Um flash iluminou-o, e tentou se concentrar em algum outro lugar para ir. Não podia voltar para casa, de jeito nenhum, tampouco ao ministério. Era perigoso demais.

“Vamos, cãozinho, vem pegar o graveto...” sibilou Rodolphus, chegando mais perto. Regulus engoliu em seco, e antes que ele se aproximasse mais do oratório, aparatou para o outro lado da Igreja. O estalo fez Lestrange virar-se, e Regulus aproveitou a vantagem em distância para subir pela escadaria de madeira que levava à torre do sino.

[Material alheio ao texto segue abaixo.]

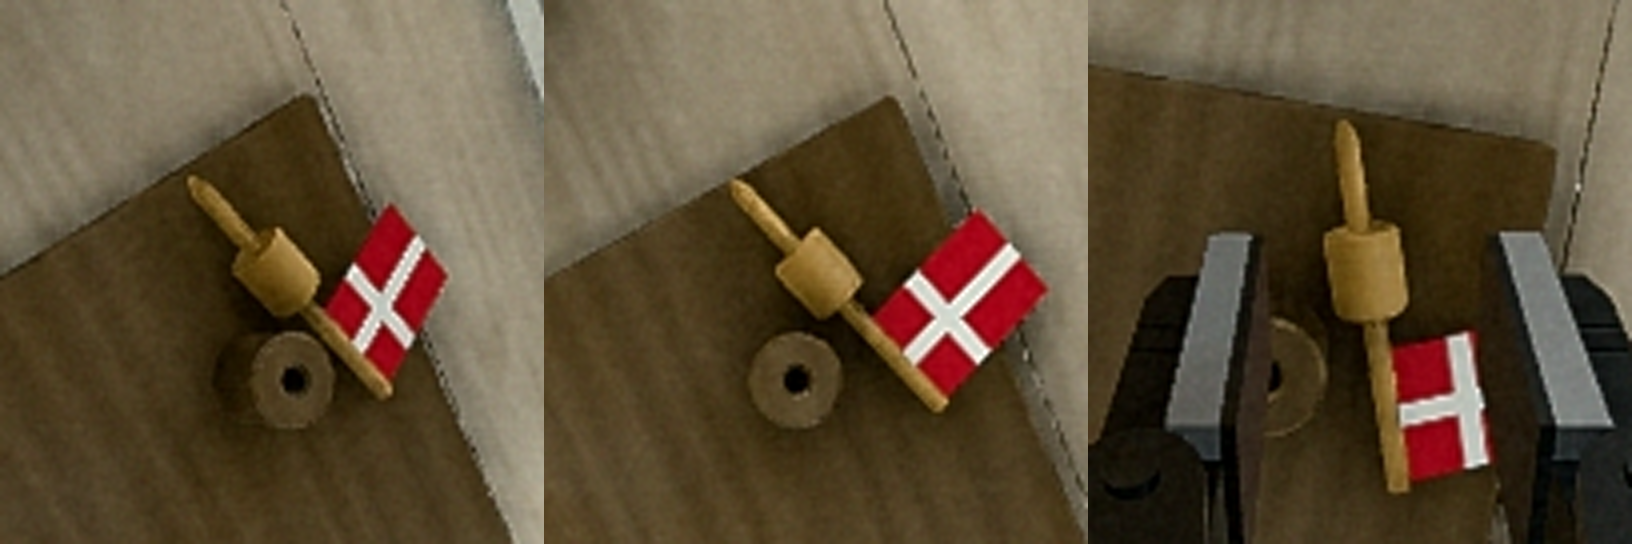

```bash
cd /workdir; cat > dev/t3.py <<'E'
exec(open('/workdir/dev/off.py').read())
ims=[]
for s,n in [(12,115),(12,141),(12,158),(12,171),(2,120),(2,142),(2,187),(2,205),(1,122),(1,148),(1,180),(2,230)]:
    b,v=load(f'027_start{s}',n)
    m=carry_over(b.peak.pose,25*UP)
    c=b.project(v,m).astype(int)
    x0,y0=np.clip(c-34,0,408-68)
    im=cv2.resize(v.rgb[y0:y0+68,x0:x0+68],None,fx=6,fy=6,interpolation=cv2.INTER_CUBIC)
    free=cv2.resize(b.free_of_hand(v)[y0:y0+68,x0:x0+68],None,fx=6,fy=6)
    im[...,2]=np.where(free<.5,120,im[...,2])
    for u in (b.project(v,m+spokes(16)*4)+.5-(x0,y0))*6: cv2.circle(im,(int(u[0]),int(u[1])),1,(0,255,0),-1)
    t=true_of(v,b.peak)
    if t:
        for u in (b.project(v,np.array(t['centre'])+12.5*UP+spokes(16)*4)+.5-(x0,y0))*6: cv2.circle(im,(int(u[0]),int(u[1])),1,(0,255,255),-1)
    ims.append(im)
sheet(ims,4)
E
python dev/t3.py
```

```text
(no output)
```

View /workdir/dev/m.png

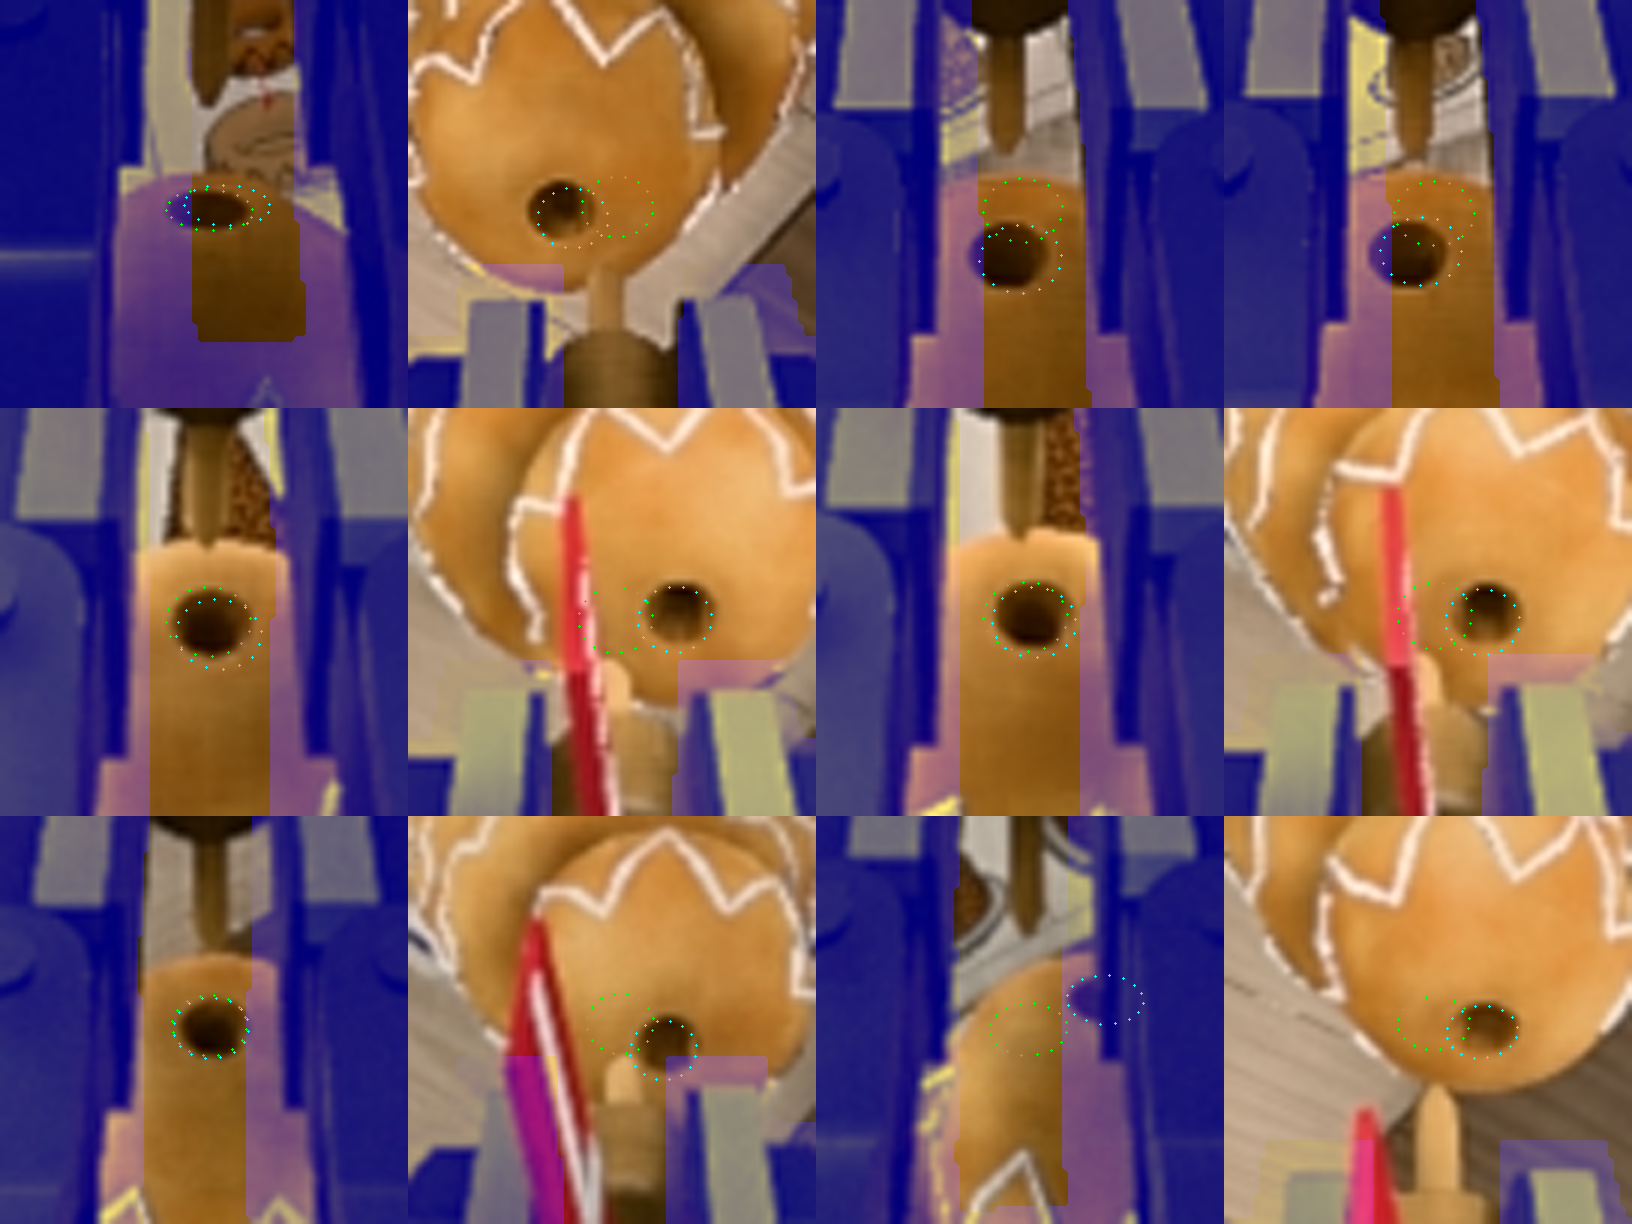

Subiu pulando de dois em dois degraus, e logo outro estalo alertou-o para a proximidade de Rodolphus. Tropeçou, tirou o pé que ficara preso, e continuou avançando com a respiração entrecortada, correndo para a luz que vinha do andar de cima.

Os sinos ladeados por vigas em madeira o receberam monotonamente, e Regulus puxou a varinha, jogando um feitiço escada abaixo. Ouviu um grito de mulher, e outro estalo, e uma risada assustadora.

Deu alguns passos para trás, se equilibrando nas vigas. O vulto de Lestrange surgiu pela iluminação da escadaria, e logo ele surgiu, caminhando devagar.

“Me fez um favor vindo aqui em cima.”

“Me deixe em paz, Rodolphus!” gaguejou.

“Paz? Para você? Nunca vai ter paz, Regulus, não enquanto não acertarmos as contas contigo!”

Um passo em falso, e Regulus sentiu-se escorregar pela viga que dava no campanário inferior. Não era uma queda muito grande, mas com certeza não tinha tempo de se recuperar antes de Rodolphus acertá-lo, caso caísse. Ergueu a varinha.

“Expe-“

Um raio branco cegou-o por um segundo quando Rodolphus tirou sua varinha de suas mãos suadas. Regulus olhou sua arma cair nas tábuas abaixo de si, e percebeu que estava encurralado. Abriu os braços.

“Então me mate! Não vai tirar nada de mim, então poupe o seu e o meu tempo e me mate!”

Rodolphus ergueu a varinha, e começou a rir.

“Eu vou amar matar você, Black, mas ainda não.”

O gesto a seguir foi imperceptível, e antes que Regulus pudesse reagir, já fora engolido pela escuridão.